Le nuove proposte presentate a fine giugno dal “gruppo dei quattro presidenti” (Barroso, Commissione; Van Rompuy, Consiglio; Juncker, Eurogruppo; Draghi, Bce) auspicano un’unione bancaria, fiscale e politica, fino ad arrivare ad un vero e proprio Tesoro europeo. Si parla di un’autorità di controllo bancaria comune, di assicurazioni comuni sui depositi bancari, di coordinare i bilanci nazionali, fino ad avere emissioni obbligazionarie comuni e un Ministero del Tesoro europeo. Fino a che punto potrà effettivamente spingersi questo percorso di integrazione? Potrà essere confinato a banche e spesa pubblica ignorando l'armonizzazione delle norme sull'imposizione fiscale, la situazione dell'economia reale e dell'occupazione? E, più in generale, i passi verso una più stretta integrazione tra i paesi euro come si conciliano con organi dell'Unione europea che comprendono paesi fuori dalla moneta unica?

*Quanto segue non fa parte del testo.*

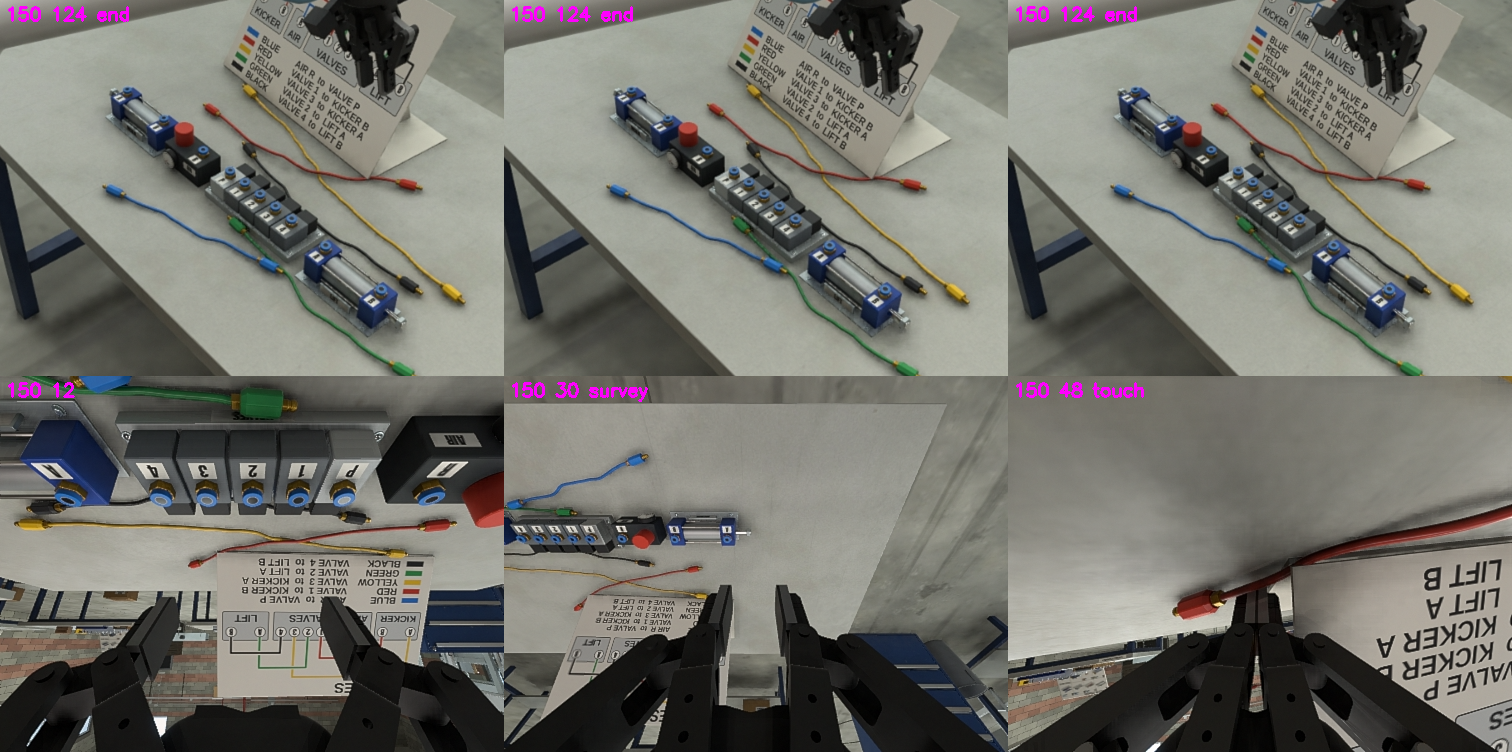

Dietro l'immagine di un'Europa "paralizzata" davanti alla crisi, vediamo così che grandi cambiamenti sono in corso: un vero e proprio terremoto nei rapporti tra stati e Unione europea. Dietro l'affannosa risposta intergovernativa alla crisi, avanza un processo di integrazione che porta a consistenti cessioni di sovranità, senza che si discuta la direzione che l'Europa sta prendendo, e le conseguenze per le politiche economiche e per la democrazia. Senza un ripensamento di questo tipo, le conseguenze saranno asimmetrie e divisioni crescenti all'interno dell'Unione. Non tutti i paesi dell’Unione saranno probabilmente in grado di procedere in questo tipo di integrazione e alcuni, al contrario, iniziano a discutere di come rinazionalizzare alcune competenze. Si comincia a parlare apertamente di una ristrutturazione dell’Unione europea: paesi che si allontanano, come il Regno Unito, paesi che potrebbero uscire, paesi che decideranno di mettere in comune sempre più poteri. La lista infinita di opt-out – eccezioni nazionali su cui non si applicano le norme comunitarie – negoziati dalla maggior parte dei 27 Stati membri, compresi molti dei nuovi entrati, rende quasi impossibile un avanzamento profondo dell’integrazione europea. Ma un’Europa a più velocità rischia di essere ingestibile, visto il moltiplicarsi di strumenti e politiche alle quali partecipano gruppi di Stati diversi.

Di fronte a una così ampia cessione di sovranità dal livello nazionale a quello europeo il problema che l’Europa si sta ponendo è quello della legittimità democratica. Può un organo non eletto, come la Commissione, acquisire tanti poteri? Da un punto di vista legale, stando ai Trattati attuali, essa può assumere tutte le competenze che gli Stati membri decidono di delegare, e così sta avvenendo. Da un punto di vista politico, è evidente che essa abbia bisogno di una maggiore legittimità democratica. Come si potrebbe mettere più democrazia nella costruzione europea? Le ipotesi sono varie: c’è chi ha proposto che il Presidente, ed almeno la metà membri, della Commissione siano scelti fra i parlamentari eletti nelle elezioni europee; altri ritengono che il Presidente della Commissione debba essere eletto (e non solo ratificato, su proposta del Consiglio, come ora) dal Parlamento europeo; e chi si spinge oltre fino a chiederne la sua elezione diretta dai cittadini di tutta l’Unione. A quel punto i candidati dovrebbero essere personalità in grado di sostenere una campagna elettorale in 27 paesi diversi, in 23 lingue diverse. Un'Europa capace di funzionare meglio, con più democrazia, richiede forse di ripensare a come organizzare la politica a scala dell'Europa.